Na apresentação, a SPTech explicou que sua proposta educacional parte da ligação direta entre formação e empregabilidade. No primeiro ano, os alunos são bolsistas e, a partir do segundo, passam a atuar como estagiários em empresas parceiras. Vera Goulart afirmou que a prática dentro das companhias acelera o aprendizado em comparação ao treinamento restrito à sala de aula.

“Por mais que a gente pratique dentro de sala de aula, é como praticar num simulador de voo. Quando o aluno vai para a empresa, coloca em prática o que está vivendo e isso acelera o aprendizado”

Qual é o papel da SPTech e do Instituto Itaqui nesse modelo?

A SPTech apresentou a base acadêmica da parceria, enquanto o Instituto Itaqui foi citado como articulador do ecossistema educacional usado pela V8.Tech. De acordo com o relato do painel, a proposta inclui formação técnica e desenvolvimento socioemocional. Alessandro Goulart disse que transformações trazidas por inteligência artificial e outras tecnologias exigem mudanças de comportamento e preparo emocional.

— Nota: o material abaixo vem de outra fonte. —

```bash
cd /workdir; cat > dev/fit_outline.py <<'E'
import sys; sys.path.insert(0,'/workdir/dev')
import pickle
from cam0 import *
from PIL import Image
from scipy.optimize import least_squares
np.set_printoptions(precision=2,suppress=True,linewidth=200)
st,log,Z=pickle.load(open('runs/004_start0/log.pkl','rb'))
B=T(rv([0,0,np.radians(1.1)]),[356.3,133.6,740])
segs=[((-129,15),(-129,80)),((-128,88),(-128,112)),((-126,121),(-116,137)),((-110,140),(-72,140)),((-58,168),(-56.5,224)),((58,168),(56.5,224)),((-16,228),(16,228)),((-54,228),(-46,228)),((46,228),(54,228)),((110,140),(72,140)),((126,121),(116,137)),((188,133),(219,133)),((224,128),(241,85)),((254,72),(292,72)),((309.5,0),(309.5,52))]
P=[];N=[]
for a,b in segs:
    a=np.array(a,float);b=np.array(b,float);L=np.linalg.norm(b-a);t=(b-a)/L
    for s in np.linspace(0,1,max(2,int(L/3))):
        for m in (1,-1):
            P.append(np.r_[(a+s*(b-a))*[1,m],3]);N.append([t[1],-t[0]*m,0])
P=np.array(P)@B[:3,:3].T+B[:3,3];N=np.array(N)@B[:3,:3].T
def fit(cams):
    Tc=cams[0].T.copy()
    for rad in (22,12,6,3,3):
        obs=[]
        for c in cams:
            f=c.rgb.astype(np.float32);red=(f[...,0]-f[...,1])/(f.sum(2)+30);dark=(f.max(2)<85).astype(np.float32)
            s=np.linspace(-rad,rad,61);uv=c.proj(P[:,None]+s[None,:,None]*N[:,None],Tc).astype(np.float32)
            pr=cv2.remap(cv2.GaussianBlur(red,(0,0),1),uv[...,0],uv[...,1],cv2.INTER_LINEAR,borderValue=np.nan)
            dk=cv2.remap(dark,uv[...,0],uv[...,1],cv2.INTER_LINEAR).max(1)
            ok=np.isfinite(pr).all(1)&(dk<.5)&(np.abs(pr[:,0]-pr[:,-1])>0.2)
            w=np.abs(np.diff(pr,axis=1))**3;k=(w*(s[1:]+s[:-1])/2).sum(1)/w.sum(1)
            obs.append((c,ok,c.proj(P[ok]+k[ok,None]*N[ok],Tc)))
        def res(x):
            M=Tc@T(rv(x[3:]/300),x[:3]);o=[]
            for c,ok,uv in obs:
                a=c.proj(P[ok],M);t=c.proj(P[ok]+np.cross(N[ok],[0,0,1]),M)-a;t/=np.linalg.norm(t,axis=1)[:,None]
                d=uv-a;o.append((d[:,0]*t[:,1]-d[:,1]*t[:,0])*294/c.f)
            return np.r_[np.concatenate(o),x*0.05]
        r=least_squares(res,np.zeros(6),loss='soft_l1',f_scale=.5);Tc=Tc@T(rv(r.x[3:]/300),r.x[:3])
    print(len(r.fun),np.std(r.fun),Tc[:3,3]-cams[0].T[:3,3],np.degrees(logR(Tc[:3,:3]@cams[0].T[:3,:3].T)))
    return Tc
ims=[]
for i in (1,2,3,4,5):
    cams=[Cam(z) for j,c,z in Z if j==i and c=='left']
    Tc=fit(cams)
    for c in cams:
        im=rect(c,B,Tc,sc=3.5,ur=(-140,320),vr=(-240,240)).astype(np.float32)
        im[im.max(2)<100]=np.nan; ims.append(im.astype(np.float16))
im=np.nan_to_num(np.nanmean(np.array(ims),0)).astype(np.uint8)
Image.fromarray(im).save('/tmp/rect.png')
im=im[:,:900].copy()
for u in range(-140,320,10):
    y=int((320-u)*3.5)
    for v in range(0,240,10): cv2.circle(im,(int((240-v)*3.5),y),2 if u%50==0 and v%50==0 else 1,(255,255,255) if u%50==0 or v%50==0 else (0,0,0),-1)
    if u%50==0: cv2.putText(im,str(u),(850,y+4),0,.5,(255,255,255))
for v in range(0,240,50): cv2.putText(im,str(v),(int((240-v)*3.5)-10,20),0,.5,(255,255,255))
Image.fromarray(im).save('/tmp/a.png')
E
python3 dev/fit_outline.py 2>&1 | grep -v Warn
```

“A inteligência artificial e outras tecnologias exigem mudanças profundas. Se não encaramos a emoção, não encaramos o comportamento e não estaremos suficientemente preparados para entregar”

Na pós-graduação desenvolvida em conjunto, o ensino ocorre em módulos, com imersão presencial e desenvolvimento de projetos reais. Segundo Alessandro Goulart, os professores atuam como líderes de time, e não apenas como palestrantes, com foco em construção prática e entrega de resultados concretos para a empresa ao fim de cada etapa.

“O aluno não recebe teoria: faz um projeto real e aprende ao longo da construção”

Quais resultados a empresa disse já ter observado?

Durante o painel, a V8.Tech afirmou que os efeitos da iniciativa já podem ser medidos nos projetos desenvolvidos na pós-graduação, especialmente no módulo de inteligência artificial. De acordo com Graci de Melo, os trabalhos avaliados por uma banca incluíram participação de vice-presidentes da companhia e foram apresentados como projetos com potencial de retorno e impacto empresarial.

“São projetos de negócio com ROI, com business case, com impacto no balanço. Se a ideia for boa, não só a tornaremos viável como investiremos e faremos desses profissionais nossos sócios”

Graci de Melo também relacionou a proposta à própria trajetória profissional, citando que construiu a carreira na prática antes de buscar formação executiva. No painel, ela afirmou que o objetivo é estruturar esse percurso para outros profissionais dentro da organização.

“O Brasil tem talento de sobra. O que falta é mostrar que é possível construir. Traz para dentro, escuta, executa”

Ao encerrar a discussão, Gabriela Vicari destacou a dimensão financeira do programa, dizendo que cada ciclo envolve 400 horas de executivos sênior em sala. Segundo ela, o investimento só faz sentido quando se traduz em projetos reais para a companhia.

“Isso não é custo, é investimento. É essencial que se traduza em projeto real”

Conforme o relato apresentado no evento, a V8.Tech foi apontada como a primeira empresa a usar o ecossistema completo de soluções educacionais do Instituto Itaqui, do estágio ao desenvolvimento de altas lideranças. A proposta, segundo os participantes, busca responder à falta de profissionais qualificados com formação integrada ao ambiente de negócios.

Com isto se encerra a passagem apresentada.